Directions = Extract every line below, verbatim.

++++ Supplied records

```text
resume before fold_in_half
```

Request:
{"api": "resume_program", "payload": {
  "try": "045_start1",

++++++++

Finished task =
```text
resume before fold_in_half
```

Request:
{"api": "resume_program", "payload": {
  "try": "045_start1",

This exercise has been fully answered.